Le smartphone écarté, au nom du protocole
En effet, pour lire et signer les documents d’ouverture de compte, j’ai naturellement proposé mon fidèle iPhone, cet allié qui, chaque jour, m’ouvre les portes de l’autonomie et me permet de naviguer dans le monde libre de toute contrainte. Céline m’écoutait avec attention ; après un bref échange avec ses collègues, un tantinet embarrassée, elle m’a finalement annoncé que seule la présence d’une tierce personne, munie de sa pièce d’identité, pouvait authentifier ma signature lors d’un second rendez-vous, bien sûr, car pourquoi se contenter de l’efficacité quand on peut opter pour le cérémonial ?

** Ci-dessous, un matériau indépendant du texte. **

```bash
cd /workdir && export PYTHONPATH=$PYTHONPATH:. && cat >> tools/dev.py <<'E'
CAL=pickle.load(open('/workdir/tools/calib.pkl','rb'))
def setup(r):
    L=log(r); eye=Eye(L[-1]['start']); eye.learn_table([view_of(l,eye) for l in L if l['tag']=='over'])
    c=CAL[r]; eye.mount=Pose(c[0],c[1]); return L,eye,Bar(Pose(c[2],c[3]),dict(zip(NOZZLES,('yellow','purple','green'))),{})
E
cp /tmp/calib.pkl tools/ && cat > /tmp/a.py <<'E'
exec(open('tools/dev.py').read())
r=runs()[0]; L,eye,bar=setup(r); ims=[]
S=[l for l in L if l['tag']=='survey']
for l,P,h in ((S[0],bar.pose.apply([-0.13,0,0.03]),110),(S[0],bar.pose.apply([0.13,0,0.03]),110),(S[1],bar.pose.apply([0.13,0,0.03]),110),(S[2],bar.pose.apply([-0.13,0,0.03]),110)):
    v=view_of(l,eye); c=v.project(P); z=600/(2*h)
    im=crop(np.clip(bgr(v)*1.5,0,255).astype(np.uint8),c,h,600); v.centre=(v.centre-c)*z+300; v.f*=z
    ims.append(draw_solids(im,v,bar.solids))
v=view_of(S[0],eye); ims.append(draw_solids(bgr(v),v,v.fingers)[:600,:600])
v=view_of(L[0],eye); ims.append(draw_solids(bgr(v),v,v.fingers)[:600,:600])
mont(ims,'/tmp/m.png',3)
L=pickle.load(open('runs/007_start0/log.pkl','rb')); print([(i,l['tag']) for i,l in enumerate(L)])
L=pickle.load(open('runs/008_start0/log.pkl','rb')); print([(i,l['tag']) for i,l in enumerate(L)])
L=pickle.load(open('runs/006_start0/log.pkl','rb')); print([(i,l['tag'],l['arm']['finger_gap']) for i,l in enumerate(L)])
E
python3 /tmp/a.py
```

À cet instant, un sentiment de frustration m’a envahi, comme si l’on balayait d’un revers les progrès que je croyais acquis en 2024. Comment concevoir qu’à notre époque, où les technologies d’assistance abondent, il faille encore renoncer à une autonomie devenue presque ordinaire ? En un instant, ce rêve d’inclusion se dérobait sous mes pieds, me renvoyant à une dépendance que je tenais pour révolue. Heureusement, j’avais privilégié la marche ; faute de quoi, cette visite infructueuse aurait même engendré des frais superfétatoires.
Céline, visiblement tiraillée entre son envie d’aider et l’inanité de cette formalité, m’a adressé un sourire complice, comme pour atténuer l’absurdité de la situation. « En fait, je pourrais tout aussi bien demander à un passant dans la rue de venir… », ai-je murmuré avec un sourire. Elle a ri, sans me contredire. Puisque ce second rendez-vous est désormais de rigueur, ce sera finalement l’occasion de revoir Céline. Après tout, qui sait où cette nouvelle échappée pourrait bien nous mener…
La technologie, un potentiel en suspens
Aujourd’hui, la technologie nous offre des alliés précieux : reconnaissance de texte, signature électronique, intelligence artificielle. Autant d’outils qui, discrètement, transforment pour des millions de personnes des démarches ardues en expériences fluides et accessibles. Mais dans bien des institutions, ces avancées semblent s’étioler dans le silence, reléguées aux confins de procédures figées, indifférentes à leur potentiel.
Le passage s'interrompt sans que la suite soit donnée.